To understand the difference and pros and cons of “bucket sort”, “counting sort” and “radix sort” and implement them.

Bucket sort

Bucket sort is one of the sorting algorithm that has “bucket” to put numbers in.

import random
import itertools
length = 50 #length of the list
input_list = [random.randint(0, 99) for x in range(length)]

#input: list that has 0~99 int elements
#output: sorted list
def bucket_sort(input_list):
    bucket = [[] for x in range(100)]
    for i in input_list:
        bucket[i].append(i)
    return list(itertools.chain.from_iterable(bucket))

print(input_list)
print(bucket_sort(input_list))
#output
[6, 27, 26, 38, 90, 80, 69, 14, 65, 53]
[6, 14, 26, 27, 38, 53, 65, 69, 80, 90]

Complexity: time O(n), space O(r) as n is length of the list, r is range. In the worst case, space complexity is O(r+n)
Pros: Fast algorithm, stable sort
Cons: big memory, the range of input number should be limited.

Counting sort

Counting sort is one of the derivation of bucket sort. Create Bucket and put the number of “occurrences” in it. Iterate the input list counting the number of occurrences.

import random
length = 10
input_list = [random.randint(0, 99) for x in range(length)]

def counting_sort(input_list):
    bucket = [0 for x in range(100)]
    for i in input_list:
        bucket[i] += 1
    output = []
    for idx, num in enumerate(bucket):
        for i in range(num):
            output.append(idx)
    return output

print(input_list)
print(counting_sort(input_list))
#output
[84, 33, 72, 10, 31, 4, 4, 46, 89, 52]
[4, 4, 10, 31, 33, 46, 52, 72, 84, 89]

Complexity: time O(n), space O(r) as n is length of the list, r is range.
Pros: Fast algorithm, fixed size memory
Cons: unstable, big memory, the range of input number should be limited.

Radix sort

Radix sort is one of the derivation of bucket sort. Convert each elements into n-adic number and put each digit into the bucket.

import random
import itertools
length = 10
input_list = [random.randint(0, 99) for x in range(length)]

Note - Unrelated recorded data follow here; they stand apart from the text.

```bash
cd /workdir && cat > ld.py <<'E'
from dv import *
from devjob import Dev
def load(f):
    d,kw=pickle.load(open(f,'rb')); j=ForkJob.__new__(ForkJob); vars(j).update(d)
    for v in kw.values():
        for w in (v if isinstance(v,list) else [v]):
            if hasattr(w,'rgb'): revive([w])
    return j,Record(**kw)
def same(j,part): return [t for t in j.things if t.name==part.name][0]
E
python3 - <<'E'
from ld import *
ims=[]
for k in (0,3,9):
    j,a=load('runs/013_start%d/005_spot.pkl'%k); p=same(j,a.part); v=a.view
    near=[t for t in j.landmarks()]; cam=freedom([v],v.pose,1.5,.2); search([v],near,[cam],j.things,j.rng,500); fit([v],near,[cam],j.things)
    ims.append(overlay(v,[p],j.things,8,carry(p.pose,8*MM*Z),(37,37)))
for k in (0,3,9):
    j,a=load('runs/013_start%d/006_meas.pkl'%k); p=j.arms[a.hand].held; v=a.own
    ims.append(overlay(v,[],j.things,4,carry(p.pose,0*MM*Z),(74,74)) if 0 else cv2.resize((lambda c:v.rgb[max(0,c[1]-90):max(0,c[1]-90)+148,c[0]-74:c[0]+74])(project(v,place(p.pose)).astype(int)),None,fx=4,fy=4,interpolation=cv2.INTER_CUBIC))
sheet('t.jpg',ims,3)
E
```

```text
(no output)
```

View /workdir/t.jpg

def radix_sort(input_list): # n = 10
    for i in (range(2)): #digit is 2
        bucket= [[] for i in range(10)]
        for num in input_list:
            index = (num//(10**i)) % 10
            bucket[index].append(num)
        input_list = list(itertools.chain.from_iterable(bucket)).copy()
    return input_list

print(input_list)
print(radix_sort(input_list))
#output
[26, 4, 7, 48, 71, 31, 95, 20, 94, 55]
[4, 7, 20, 26, 31, 48, 55, 71, 94, 95]

Complexity: time O(n), space O(d) as n is length of the list, d is number of digits. In the worst case, space complexity is O(d+n)
Pros: Fast algorithm, small memory, stable sort
Cons: the range of input number should be limited

Because it takes some time to calculate division and modulo, using shift operation of binary numbers is efficient.